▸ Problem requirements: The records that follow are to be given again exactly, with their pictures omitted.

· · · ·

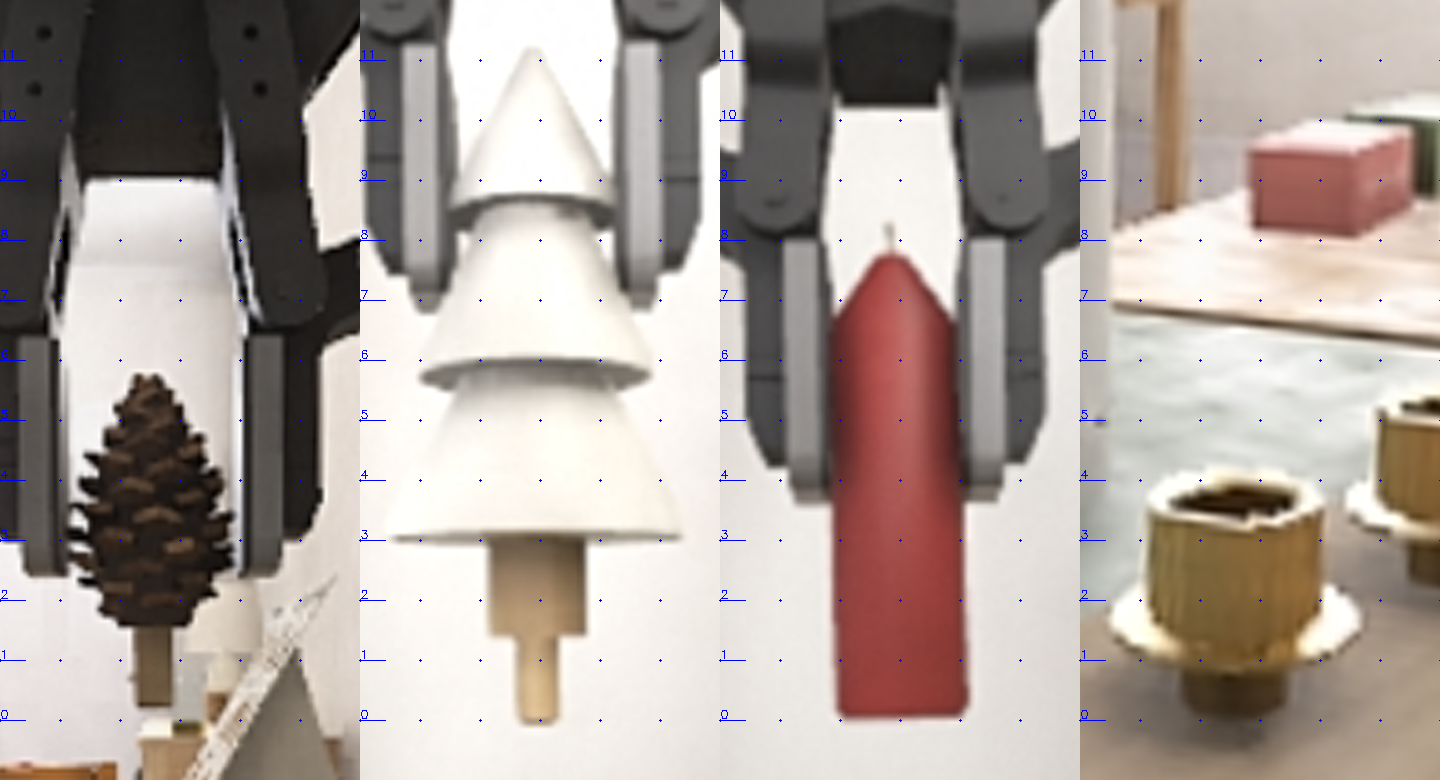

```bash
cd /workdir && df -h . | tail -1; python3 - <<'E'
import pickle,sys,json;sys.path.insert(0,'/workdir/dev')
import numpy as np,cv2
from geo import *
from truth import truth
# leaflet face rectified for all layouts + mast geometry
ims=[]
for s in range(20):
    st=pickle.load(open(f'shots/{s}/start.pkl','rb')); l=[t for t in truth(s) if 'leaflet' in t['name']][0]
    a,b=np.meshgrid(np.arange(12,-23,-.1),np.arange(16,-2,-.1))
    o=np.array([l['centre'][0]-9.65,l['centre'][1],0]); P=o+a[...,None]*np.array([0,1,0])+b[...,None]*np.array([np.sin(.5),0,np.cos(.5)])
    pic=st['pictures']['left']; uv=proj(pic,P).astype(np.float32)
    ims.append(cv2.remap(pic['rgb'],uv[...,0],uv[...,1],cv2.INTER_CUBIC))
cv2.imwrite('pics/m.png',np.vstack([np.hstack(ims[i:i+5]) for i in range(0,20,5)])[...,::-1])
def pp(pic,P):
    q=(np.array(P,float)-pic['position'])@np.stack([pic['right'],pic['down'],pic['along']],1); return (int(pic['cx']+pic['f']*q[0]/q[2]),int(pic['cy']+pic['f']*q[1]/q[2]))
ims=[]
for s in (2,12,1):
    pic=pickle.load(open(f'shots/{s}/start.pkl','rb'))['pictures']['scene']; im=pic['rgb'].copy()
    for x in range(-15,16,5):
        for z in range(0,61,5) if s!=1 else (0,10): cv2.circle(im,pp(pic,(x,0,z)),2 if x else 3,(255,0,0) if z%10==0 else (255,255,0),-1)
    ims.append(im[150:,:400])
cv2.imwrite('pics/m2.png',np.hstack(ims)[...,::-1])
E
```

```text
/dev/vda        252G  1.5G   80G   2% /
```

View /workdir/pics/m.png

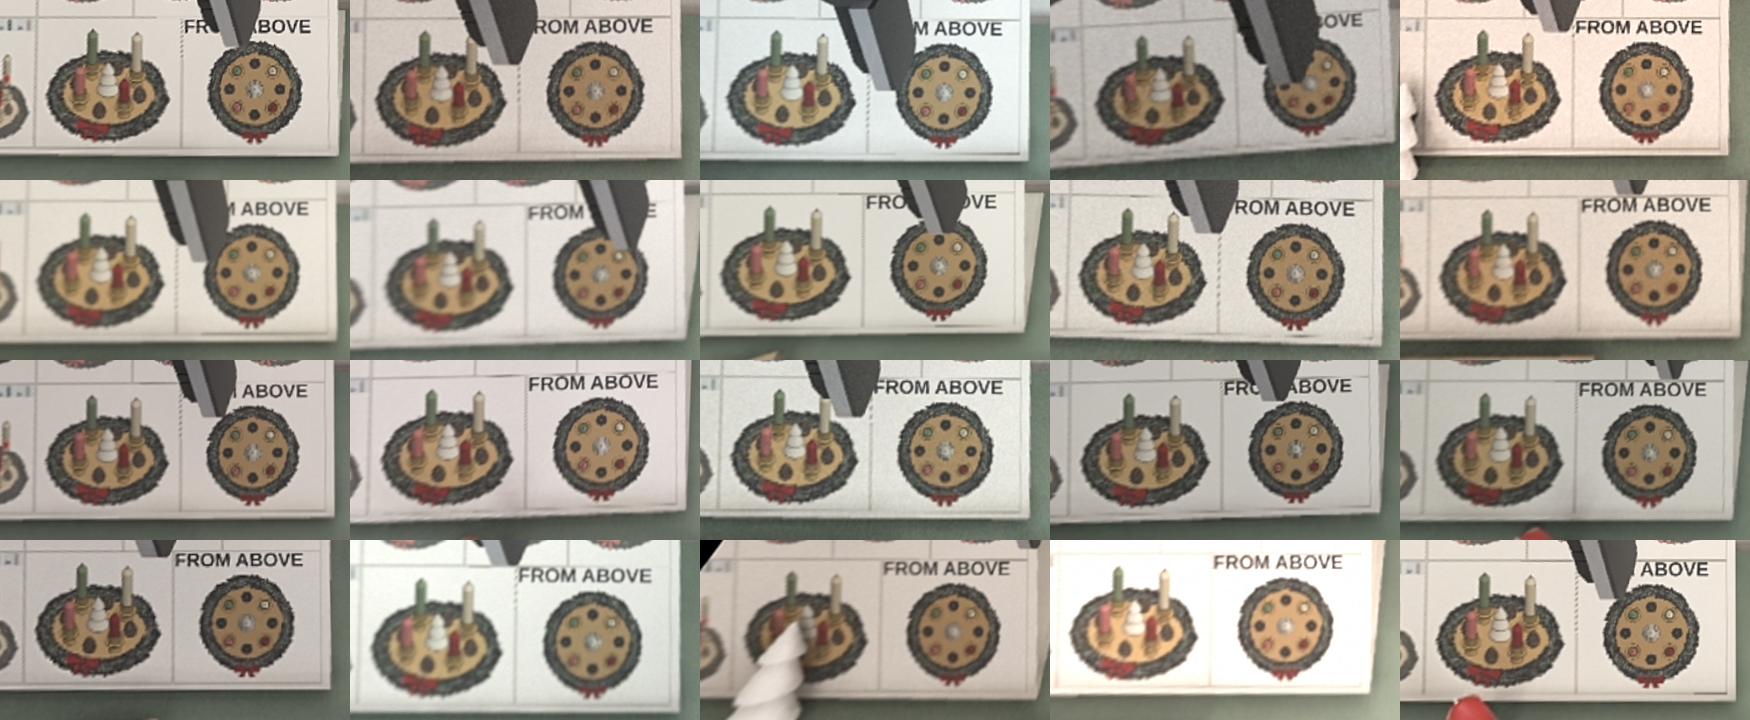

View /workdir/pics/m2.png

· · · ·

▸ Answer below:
```bash
cd /workdir && df -h . | tail -1; python3 - <<'E'
import pickle,sys,json;sys.path.insert(0,'/workdir/dev')
import numpy as np,cv2
from geo import *
from truth import truth
# leaflet face rectified for all layouts + mast geometry
ims=[]
for s in range(20):
    st=pickle.load(open(f'shots/{s}/start.pkl','rb')); l=[t for t in truth(s) if 'leaflet' in t['name']][0]
    a,b=np.meshgrid(np.arange(12,-23,-.1),np.arange(16,-2,-.1))
    o=np.array([l['centre'][0]-9.65,l['centre'][1],0]); P=o+a[...,None]*np.array([0,1,0])+b[...,None]*np.array([np.sin(.5),0,np.cos(.5)])
    pic=st['pictures']['left']; uv=proj(pic,P).astype(np.float32)
    ims.append(cv2.remap(pic['rgb'],uv[...,0],uv[...,1],cv2.INTER_CUBIC))
cv2.imwrite('pics/m.png',np.vstack([np.hstack(ims[i:i+5]) for i in range(0,20,5)])[...,::-1])
def pp(pic,P):
    q=(np.array(P,float)-pic['position'])@np.stack([pic['right'],pic['down'],pic['along']],1); return (int(pic['cx']+pic['f']*q[0]/q[2]),int(pic['cy']+pic['f']*q[1]/q[2]))
ims=[]
for s in (2,12,1):
    pic=pickle.load(open(f'shots/{s}/start.pkl','rb'))['pictures']['scene']; im=pic['rgb'].copy()
    for x in range(-15,16,5):
        for z in range(0,61,5) if s!=1 else (0,10): cv2.circle(im,pp(pic,(x,0,z)),2 if x else 3,(255,0,0) if z%10==0 else (255,255,0),-1)
    ims.append(im[150:,:400])
cv2.imwrite('pics/m2.png',np.hstack(ims)[...,::-1])
E
```

```text
/dev/vda        252G  1.5G   80G   2% /
```

View /workdir/pics/m.png


View /workdir/pics/m2.png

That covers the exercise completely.